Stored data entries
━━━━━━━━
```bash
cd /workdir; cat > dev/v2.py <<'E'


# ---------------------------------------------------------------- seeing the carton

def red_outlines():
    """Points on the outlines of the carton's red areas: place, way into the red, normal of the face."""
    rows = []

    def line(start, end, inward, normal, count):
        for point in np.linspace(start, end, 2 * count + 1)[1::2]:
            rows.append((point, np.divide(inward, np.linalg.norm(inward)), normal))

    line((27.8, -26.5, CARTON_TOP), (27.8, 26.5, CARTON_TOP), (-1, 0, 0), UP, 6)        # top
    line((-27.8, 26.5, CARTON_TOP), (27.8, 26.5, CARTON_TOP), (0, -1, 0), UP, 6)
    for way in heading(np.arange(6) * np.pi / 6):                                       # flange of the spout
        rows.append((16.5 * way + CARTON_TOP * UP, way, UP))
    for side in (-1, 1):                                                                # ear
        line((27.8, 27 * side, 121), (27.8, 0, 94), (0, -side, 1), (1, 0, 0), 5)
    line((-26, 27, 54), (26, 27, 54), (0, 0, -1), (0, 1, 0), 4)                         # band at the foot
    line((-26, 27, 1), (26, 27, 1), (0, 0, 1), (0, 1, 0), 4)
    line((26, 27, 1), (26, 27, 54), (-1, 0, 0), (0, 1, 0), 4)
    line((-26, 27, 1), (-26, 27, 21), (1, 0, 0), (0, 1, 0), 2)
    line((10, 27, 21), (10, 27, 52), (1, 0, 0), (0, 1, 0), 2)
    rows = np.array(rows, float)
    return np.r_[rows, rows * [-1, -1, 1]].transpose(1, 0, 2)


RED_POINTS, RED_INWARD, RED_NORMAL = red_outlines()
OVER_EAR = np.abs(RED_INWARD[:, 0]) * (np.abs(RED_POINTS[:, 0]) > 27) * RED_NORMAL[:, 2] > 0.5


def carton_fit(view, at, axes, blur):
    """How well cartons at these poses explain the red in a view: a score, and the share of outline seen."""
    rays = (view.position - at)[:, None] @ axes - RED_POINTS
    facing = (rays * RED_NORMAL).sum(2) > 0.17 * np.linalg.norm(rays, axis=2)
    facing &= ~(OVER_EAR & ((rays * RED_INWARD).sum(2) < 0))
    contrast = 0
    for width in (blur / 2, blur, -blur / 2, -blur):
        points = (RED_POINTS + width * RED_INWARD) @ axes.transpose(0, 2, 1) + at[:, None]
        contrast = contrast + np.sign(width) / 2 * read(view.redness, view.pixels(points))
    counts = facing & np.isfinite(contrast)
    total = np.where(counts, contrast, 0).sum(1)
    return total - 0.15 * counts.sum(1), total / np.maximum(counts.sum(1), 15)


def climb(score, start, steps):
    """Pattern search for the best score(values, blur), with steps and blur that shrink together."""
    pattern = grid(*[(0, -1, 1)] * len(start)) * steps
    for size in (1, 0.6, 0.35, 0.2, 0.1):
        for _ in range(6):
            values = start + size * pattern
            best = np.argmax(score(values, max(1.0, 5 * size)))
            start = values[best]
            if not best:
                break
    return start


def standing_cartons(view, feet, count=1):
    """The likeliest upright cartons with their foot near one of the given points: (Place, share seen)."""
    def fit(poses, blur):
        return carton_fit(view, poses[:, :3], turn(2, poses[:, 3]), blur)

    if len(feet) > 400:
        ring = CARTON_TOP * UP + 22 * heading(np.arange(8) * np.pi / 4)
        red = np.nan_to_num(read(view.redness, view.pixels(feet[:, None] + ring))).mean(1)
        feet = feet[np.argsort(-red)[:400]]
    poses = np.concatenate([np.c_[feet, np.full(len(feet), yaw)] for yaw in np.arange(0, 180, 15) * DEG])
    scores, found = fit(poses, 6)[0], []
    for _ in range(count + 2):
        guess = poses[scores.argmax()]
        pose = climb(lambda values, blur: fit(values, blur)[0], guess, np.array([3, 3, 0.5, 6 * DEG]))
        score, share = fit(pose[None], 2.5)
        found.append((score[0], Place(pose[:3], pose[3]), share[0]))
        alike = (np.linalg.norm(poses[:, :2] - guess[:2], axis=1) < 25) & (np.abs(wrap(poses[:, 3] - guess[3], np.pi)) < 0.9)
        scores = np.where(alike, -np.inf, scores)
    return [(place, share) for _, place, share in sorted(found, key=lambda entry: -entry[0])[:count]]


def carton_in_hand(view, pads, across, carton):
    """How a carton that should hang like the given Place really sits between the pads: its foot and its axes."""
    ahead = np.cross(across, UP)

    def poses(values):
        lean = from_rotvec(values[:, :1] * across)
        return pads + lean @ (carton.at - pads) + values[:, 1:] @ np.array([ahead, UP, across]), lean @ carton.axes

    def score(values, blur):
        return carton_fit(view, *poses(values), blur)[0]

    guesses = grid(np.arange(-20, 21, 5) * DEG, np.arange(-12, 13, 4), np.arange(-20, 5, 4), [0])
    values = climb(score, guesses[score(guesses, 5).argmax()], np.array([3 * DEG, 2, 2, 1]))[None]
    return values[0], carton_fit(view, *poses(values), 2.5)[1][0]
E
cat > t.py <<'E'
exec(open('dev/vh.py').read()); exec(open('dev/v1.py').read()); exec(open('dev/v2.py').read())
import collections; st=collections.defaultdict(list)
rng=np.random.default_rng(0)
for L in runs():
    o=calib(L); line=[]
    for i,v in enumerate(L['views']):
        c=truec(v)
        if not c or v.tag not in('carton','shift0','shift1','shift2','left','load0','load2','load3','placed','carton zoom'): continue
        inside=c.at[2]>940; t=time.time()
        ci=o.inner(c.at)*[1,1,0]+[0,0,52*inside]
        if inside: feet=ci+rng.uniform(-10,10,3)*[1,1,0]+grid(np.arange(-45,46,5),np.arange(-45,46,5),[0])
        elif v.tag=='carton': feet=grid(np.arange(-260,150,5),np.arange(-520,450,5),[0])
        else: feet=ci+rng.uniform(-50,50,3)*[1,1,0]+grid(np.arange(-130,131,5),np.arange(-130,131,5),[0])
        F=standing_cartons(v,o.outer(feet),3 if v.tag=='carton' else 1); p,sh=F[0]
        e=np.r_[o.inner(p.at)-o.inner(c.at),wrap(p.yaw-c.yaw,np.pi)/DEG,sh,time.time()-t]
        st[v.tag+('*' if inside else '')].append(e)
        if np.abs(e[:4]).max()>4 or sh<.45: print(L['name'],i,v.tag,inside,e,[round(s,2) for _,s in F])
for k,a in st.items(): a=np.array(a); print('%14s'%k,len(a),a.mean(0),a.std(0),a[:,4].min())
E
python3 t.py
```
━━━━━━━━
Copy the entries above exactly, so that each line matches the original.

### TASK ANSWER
```bash
cd /workdir; cat > dev/v2.py <<'E'


# ---------------------------------------------------------------- seeing the carton

def red_outlines():
    """Points on the outlines of the carton's red areas: place, way into the red, normal of the face."""
    rows = []

    def line(start, end, inward, normal, count):
        for point in np.linspace(start, end, 2 * count + 1)[1::2]:
            rows.append((point, np.divide(inward, np.linalg.norm(inward)), normal))

    line((27.8, -26.5, CARTON_TOP), (27.8, 26.5, CARTON_TOP), (-1, 0, 0), UP, 6)        # top
    line((-27.8, 26.5, CARTON_TOP), (27.8, 26.5, CARTON_TOP), (0, -1, 0), UP, 6)
    for way in heading(np.arange(6) * np.pi / 6):                                       # flange of the spout
        rows.append((16.5 * way + CARTON_TOP * UP, way, UP))
    for side in (-1, 1):                                                                # ear
        line((27.8, 27 * side, 121), (27.8, 0, 94), (0, -side, 1), (1, 0, 0), 5)
    line((-26, 27, 54), (26, 27, 54), (0, 0, -1), (0, 1, 0), 4)                         # band at the foot
    line((-26, 27, 1), (26, 27, 1), (0, 0, 1), (0, 1, 0), 4)
    line((26, 27, 1), (26, 27, 54), (-1, 0, 0), (0, 1, 0), 4)
    line((-26, 27, 1), (-26, 27, 21), (1, 0, 0), (0, 1, 0), 2)
    line((10, 27, 21), (10, 27, 52), (1, 0, 0), (0, 1, 0), 2)
    rows = np.array(rows, float)
    return np.r_[rows, rows * [-1, -1, 1]].transpose(1, 0, 2)


RED_POINTS, RED_INWARD, RED_NORMAL = red_outlines()
OVER_EAR = np.abs(RED_INWARD[:, 0]) * (np.abs(RED_POINTS[:, 0]) > 27) * RED_NORMAL[:, 2] > 0.5


def carton_fit(view, at, axes, blur):
    """How well cartons at these poses explain the red in a view: a score, and the share of outline seen."""
    rays = (view.position - at)[:, None] @ axes - RED_POINTS
    facing = (rays * RED_NORMAL).sum(2) > 0.17 * np.linalg.norm(rays, axis=2)
    facing &= ~(OVER_EAR & ((rays * RED_INWARD).sum(2) < 0))
    contrast = 0
    for width in (blur / 2, blur, -blur / 2, -blur):
        points = (RED_POINTS + width * RED_INWARD) @ axes.transpose(0, 2, 1) + at[:, None]
        contrast = contrast + np.sign(width) / 2 * read(view.redness, view.pixels(points))
    counts = facing & np.isfinite(contrast)
    total = np.where(counts, contrast, 0).sum(1)
    return total - 0.15 * counts.sum(1), total / np.maximum(counts.sum(1), 15)


def climb(score, start, steps):
    """Pattern search for the best score(values, blur), with steps and blur that shrink together."""
    pattern = grid(*[(0, -1, 1)] * len(start)) * steps
    for size in (1, 0.6, 0.35, 0.2, 0.1):
        for _ in range(6):
            values = start + size * pattern
            best = np.argmax(score(values, max(1.0, 5 * size)))
            start = values[best]
            if not best:
                break
    return start


def standing_cartons(view, feet, count=1):
    """The likeliest upright cartons with their foot near one of the given points: (Place, share seen)."""
    def fit(poses, blur):
        return carton_fit(view, poses[:, :3], turn(2, poses[:, 3]), blur)

    if len(feet) > 400:
        ring = CARTON_TOP * UP + 22 * heading(np.arange(8) * np.pi / 4)
        red = np.nan_to_num(read(view.redness, view.pixels(feet[:, None] + ring))).mean(1)
        feet = feet[np.argsort(-red)[:400]]
    poses = np.concatenate([np.c_[feet, np.full(len(feet), yaw)] for yaw in np.arange(0, 180, 15) * DEG])
    scores, found = fit(poses, 6)[0], []
    for _ in range(count + 2):
        guess = poses[scores.argmax()]
        pose = climb(lambda values, blur: fit(values, blur)[0], guess, np.array([3, 3, 0.5, 6 * DEG]))
        score, share = fit(pose[None], 2.5)
        found.append((score[0], Place(pose[:3], pose[3]), share[0]))
        alike = (np.linalg.norm(poses[:, :2] - guess[:2], axis=1) < 25) & (np.abs(wrap(poses[:, 3] - guess[3], np.pi)) < 0.9)
        scores = np.where(alike, -np.inf, scores)
    return [(place, share) for _, place, share in sorted(found, key=lambda entry: -entry[0])[:count]]


def carton_in_hand(view, pads, across, carton):
    """How a carton that should hang like the given Place really sits between the pads: its foot and its axes."""
    ahead = np.cross(across, UP)

    def poses(values):
        lean = from_rotvec(values[:, :1] * across)
        return pads + lean @ (carton.at - pads) + values[:, 1:] @ np.array([ahead, UP, across]), lean @ carton.axes

    def score(values, blur):
        return carton_fit(view, *poses(values), blur)[0]

    guesses = grid(np.arange(-20, 21, 5) * DEG, np.arange(-12, 13, 4), np.arange(-20, 5, 4), [0])
    values = climb(score, guesses[score(guesses, 5).argmax()], np.array([3 * DEG, 2, 2, 1]))[None]
    return values[0], carton_fit(view, *poses(values), 2.5)[1][0]
E
cat > t.py <<'E'
exec(open('dev/vh.py').read()); exec(open('dev/v1.py').read()); exec(open('dev/v2.py').read())
import collections; st=collections.defaultdict(list)
rng=np.random.default_rng(0)
for L in runs():
    o=calib(L); line=[]
    for i,v in enumerate(L['views']):
        c=truec(v)
        if not c or v.tag not in('carton','shift0','shift1','shift2','left','load0','load2','load3','placed','carton zoom'): continue
        inside=c.at[2]>940; t=time.time()
        ci=o.inner(c.at)*[1,1,0]+[0,0,52*inside]
        if inside: feet=ci+rng.uniform(-10,10,3)*[1,1,0]+grid(np.arange(-45,46,5),np.arange(-45,46,5),[0])
        elif v.tag=='carton': feet=grid(np.arange(-260,150,5),np.arange(-520,450,5),[0])
        else: feet=ci+rng.uniform(-50,50,3)*[1,1,0]+grid(np.arange(-130,131,5),np.arange(-130,131,5),[0])
        F=standing_cartons(v,o.outer(feet),3 if v.tag=='carton' else 1); p,sh=F[0]
        e=np.r_[o.inner(p.at)-o.inner(c.at),wrap(p.yaw-c.yaw,np.pi)/DEG,sh,time.time()-t]
        st[v.tag+('*' if inside else '')].append(e)
        if np.abs(e[:4]).max()>4 or sh<.45: print(L['name'],i,v.tag,inside,e,[round(s,2) for _,s in F])
for k,a in st.items(): a=np.array(a); print('%14s'%k,len(a),a.mean(0),a.std(0),a[:,4].min())
E
python3 t.py
```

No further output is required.